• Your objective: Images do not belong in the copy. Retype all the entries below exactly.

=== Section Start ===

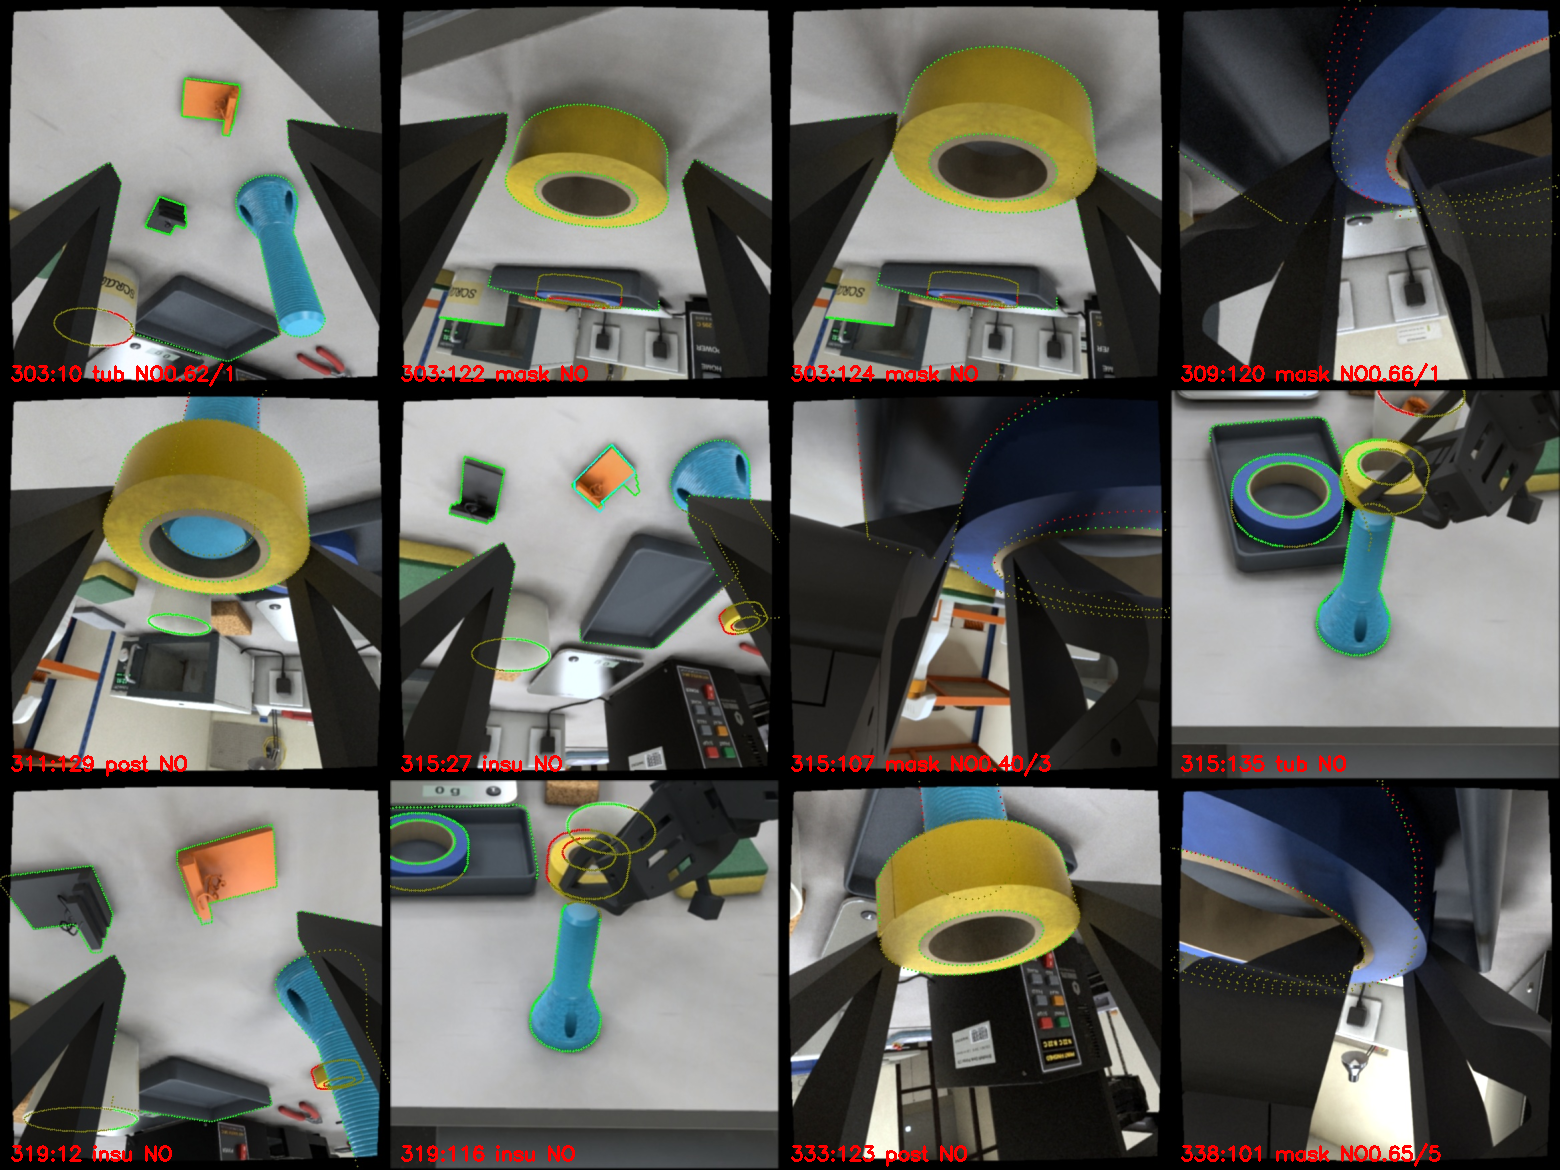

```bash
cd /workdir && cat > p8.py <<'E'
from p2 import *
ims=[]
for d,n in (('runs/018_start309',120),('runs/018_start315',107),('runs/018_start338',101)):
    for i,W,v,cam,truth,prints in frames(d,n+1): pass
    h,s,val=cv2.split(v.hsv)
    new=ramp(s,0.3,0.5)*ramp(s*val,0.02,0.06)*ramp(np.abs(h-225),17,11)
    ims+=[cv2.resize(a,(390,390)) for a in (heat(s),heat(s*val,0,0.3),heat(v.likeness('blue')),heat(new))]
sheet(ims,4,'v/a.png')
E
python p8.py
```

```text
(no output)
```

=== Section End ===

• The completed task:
```bash
cd /workdir && cat > p8.py <<'E'
from p2 import *
ims=[]
for d,n in (('runs/018_start309',120),('runs/018_start315',107),('runs/018_start338',101)):
    for i,W,v,cam,truth,prints in frames(d,n+1): pass
    h,s,val=cv2.split(v.hsv)
    new=ramp(s,0.3,0.5)*ramp(s*val,0.02,0.06)*ramp(np.abs(h-225),17,11)
    ims+=[cv2.resize(a,(390,390)) for a in (heat(s),heat(s*val,0,0.3),heat(v.likeness('blue')),heat(new))]
sheet(ims,4,'v/a.png')
E
python p8.py
```

```text
(no output)
```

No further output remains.